Haunted

I have been struggling to figure out a way to blog this and for it to make sense to you, the reader; hopefully I have formulated it in such a way that it does now.

The other day my boyfriend and I were heading home and as we pulled into the driveway, he kindly popped out and gathered the mail.  I frequently order online, so I get packages pretty often and lo and behold there was a parcel in his hands.  He wanted to open it and normally I would not mind; my stuff is no secret, I hide nothing from him; but I balked.  He was so excited to open a package that he did not recognize my hesitation and proceeded to open it, much to my embarrassment.  He commented on how much he liked the motorcycle charm and that he liked this very much, probably one of his favorite pieces of my jewelry.  To be honest, who has a man in their life that would say something like that?  If my mind hadn’t been so clouded by anxiety, I would have taken the time right at that moment to appreciate how wonderful my man is.  But instead, I stressed.  My ex, as well as a family member or two, have always been critical of my spending habits. I would cringe every time one of them noticed a new piece and then would proceed to interrogate me; how can I afford this? Don’t I have enough? How much did it cost?  I would react defensively and over the years I have grown accustomed to feeling uncomfortable revealing my spending habits.  I have two fellow jewelry fiends who I chat with on a regular basis and its such a relief to “talk shop” without judgement.  I am not going to lie; I am a spendthrift.  I know that it is considered an unattractive personality trait by the public, but I love jewelry, and I like to spend money on it (though, this is going to change since I can tell I am reaching the end… I have a future REAL motorcycle to save up for now).

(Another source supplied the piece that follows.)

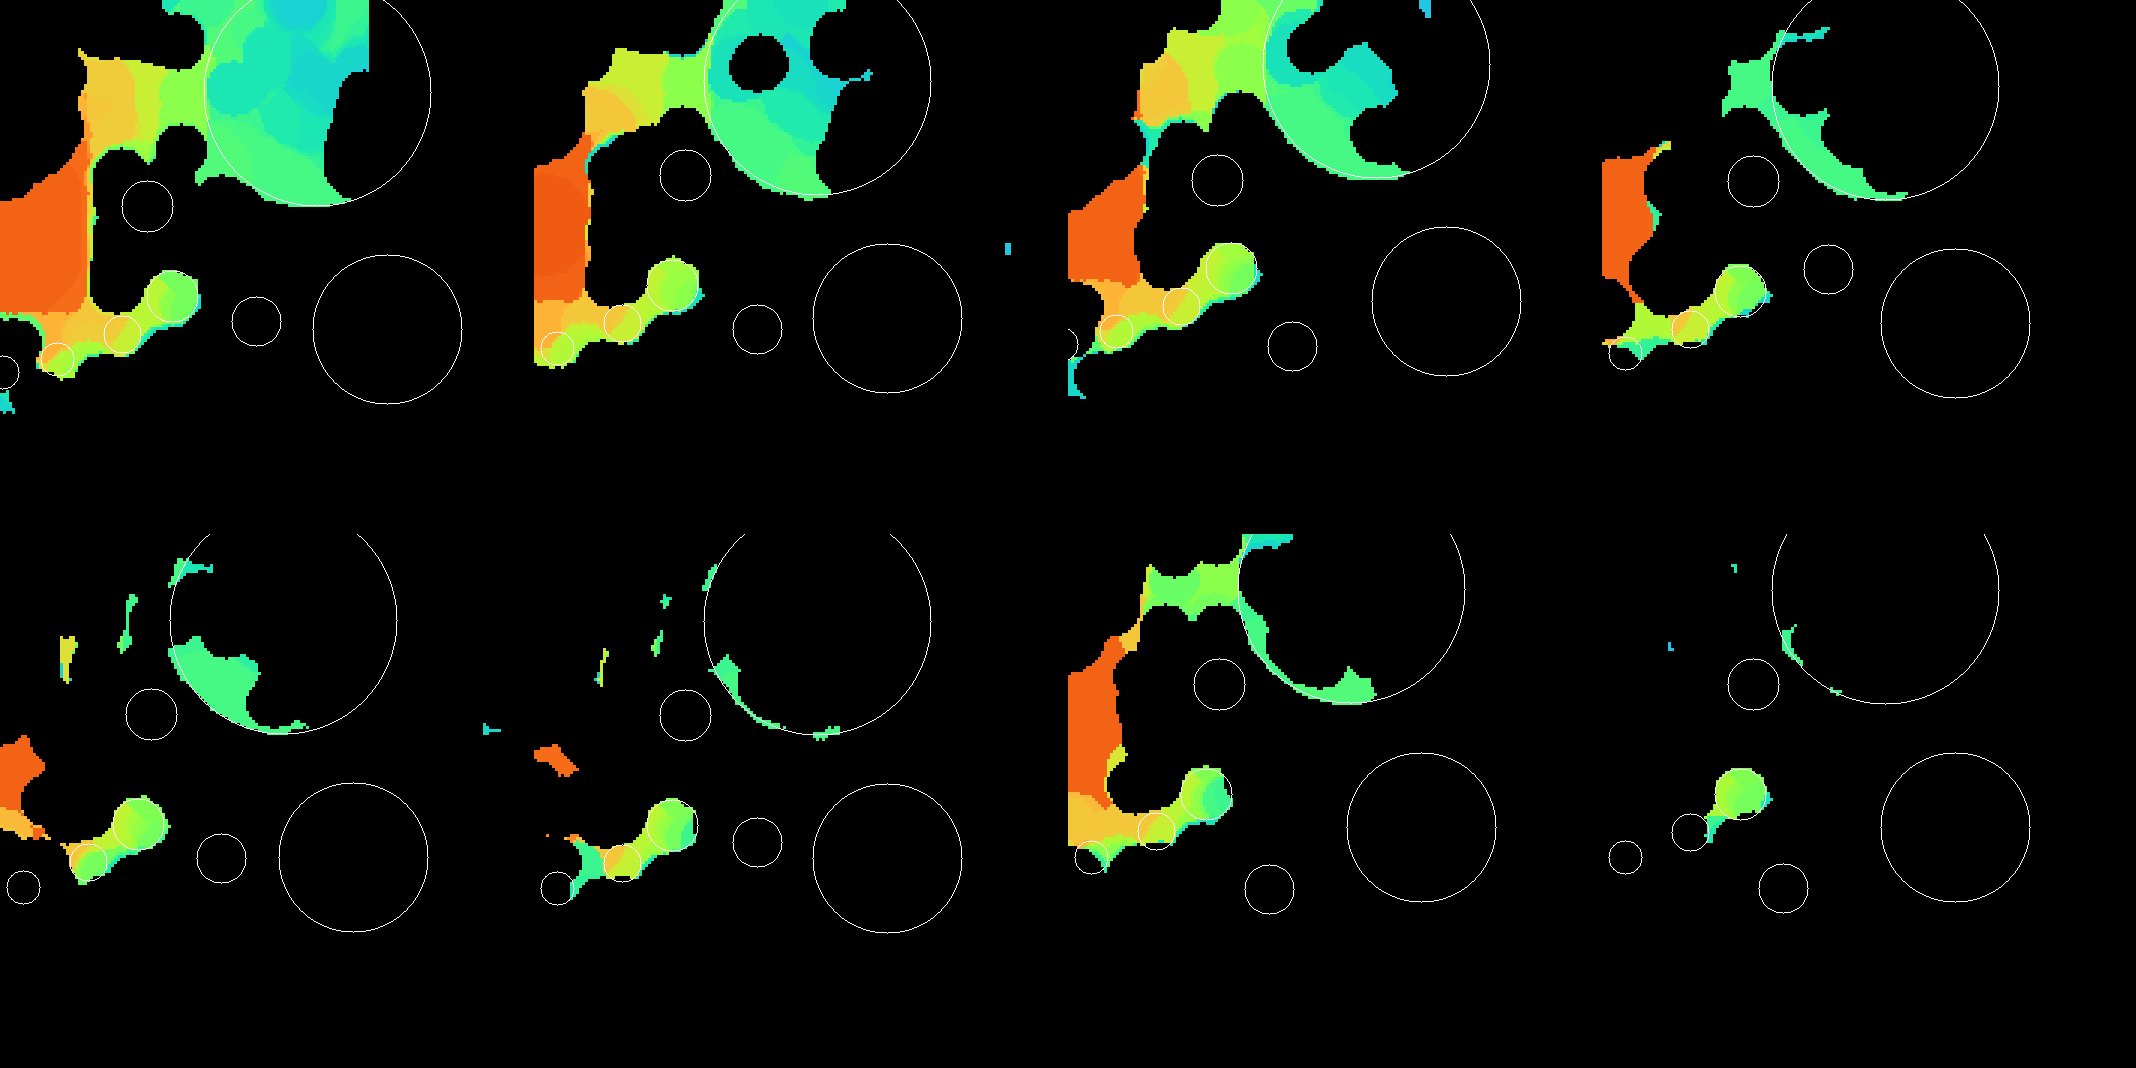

So back to the other day.  When he went to open my package, I cringed, waiting for the inevitable criticism.  It never came, because he is awesome.  But after he had opened my package, he noticed my demeanor and we talked about it.  I felt awful talking about it because he didn’t do anything wrong; I would never compare him to any of my exes.  But, from his perspective, I could see how it looks like a comparison.  I swear it isn’t.  When you are used to living your life in a certain way for many years and then it changes for the better, regardless of how much you are glad that the old way is in the past… I guess the best way that I can explain it is that it is like a haunting… Pale apparitions of your former life that need to be exorcised.

My boyfriend is nothing like anyone that I have ever known before.  It is fucking incredible.  I love him more than I have ever loved anyone.  Yet there are times that I am terrified that my insecurities that haunt me will interfere with the happiness that I have now.  It is up to me to put these ghosts where they belong; in the past.  I work on this everyday.  I do a lot of self-talk; it seems to be the most effective, and I am happy to report that it quells my insecurities pretty well.  On those days that it doesn’t however, it is nice to know that I can talk about it.